1414 Jérôme

Discovery
- Discovered by: L. Boyer
- Discovery site: Algiers Obs.
- Discovery date: 12 February 1937

Designations
- Named after: Jérôme Boyer (father of discoverer)
- Alternative designations: 1937 CE · 1951 EO_{1}
- Minor planet category: main-belt · (middle) Dora

Orbital characteristics
- Epoch 16 February 2017 (JD 2457800.5)
- Uncertainty parameter 0
- Observation arc: 79.34 yr (28,979 days)
- Aphelion: 3.2338 AU
- Perihelion: 2.3351 AU
- Semi-major axis: 2.7844 AU
- Eccentricity: 0.1614
- Orbital period (sidereal): 4.65 yr (1,697 days)
- Mean anomaly: 67.505°
- Mean motion: 0° 12^{m} 43.56^{s} / day
- Inclination: 8.8558°
- Longitude of ascending node: 143.76°
- Argument of perihelion: 2.7504°

Physical characteristics
- Dimensions: 15.105±0.453 km 17.24 km (IRAS:4)
- Geometric albedo: 0.054±0.014 0.0652±0.011 (IRAS:4)
- Spectral type: SMASS = Ch
- Absolute magnitude (H): 13.1

= 1414 Jérôme =

Main-belt asteroid

1414 Jérôme, provisional designation , is a carbonaceous Dorian asteroid from the central region of the asteroid belt, approximately 16 kilometers in diameter. It was discovered on 12 February 1937 by, French astronomer Louis Boyer at Algiers Observatory, Algeria, in northern Africa, and named after his father Jérôme Boyer.

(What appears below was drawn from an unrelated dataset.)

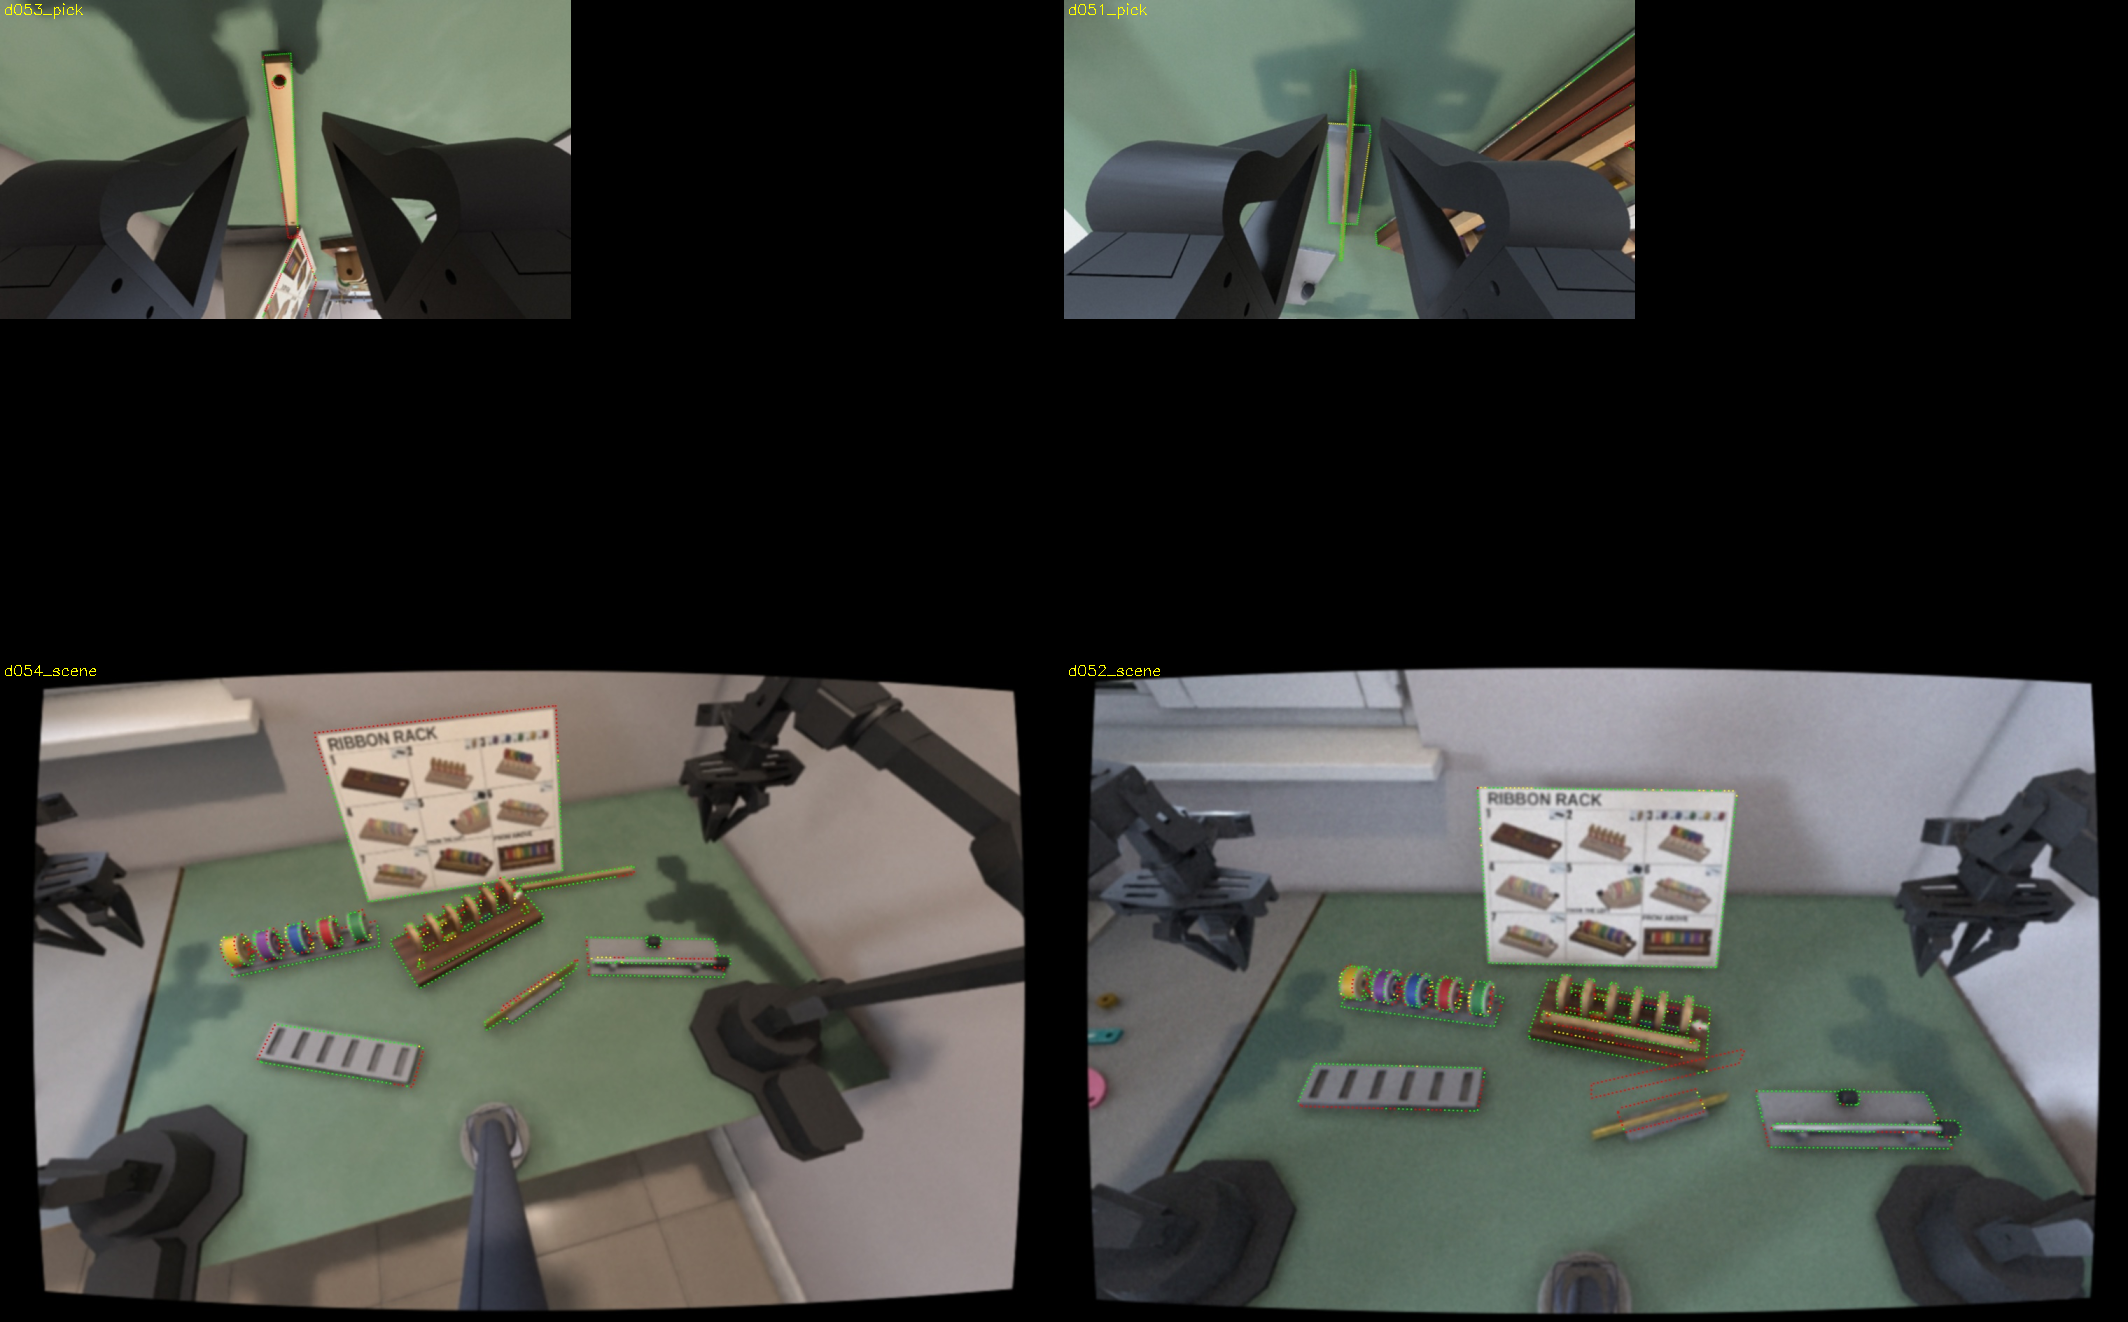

== Orbit and classification ==

Jérôme is a member of the Dora family (FIN: 512), a well-established central asteroid family of more than 1,200 carbonaceous asteroids. The family's namesake is 668 Dora. It is alternatively known as the "Zhongolovich family", named after its presumably largest member 1734 Zhongolovich. The Dora family may also contain a subfamily.

Jérôme orbits the Sun in the middle main-belt at a distance of 2.3–3.2 AU once every 4 years and 8 months (1,697 days). Its orbit has an eccentricity of 0.16 and an inclination of 9° with respect to the ecliptic. The body's observation arc starts with its official discovery observation, as no precoveries were taken and no prior identifications were made.

== Physical characteristics ==

Jérôme is a dark C-type asteroid, classified as a hydrated Ch-subtype in the SMASS classification scheme.

According to the surveys carried out by the Infrared Astronomical Satellite IRAS and NASA's Wide-field Infrared Survey Explorer with its subsequent NEOWISE mission, Jérôme measures 15.1 and 17.2 kilometers in diameter, and its surface has an albedo of 0.065 and 0.054, respectively. It has an absolute magnitude of 13.1.

=== Lightcurves ===

As of 2017, Jérômes rotation period, spin axis and shape remains unknown.

== Naming ==

This minor planet was named by the discoverer in honour of his father, Jérôme Boyer. Naming citation was first mentioned in The Names of the Minor Planets by Paul Herget in 1955 (H 128).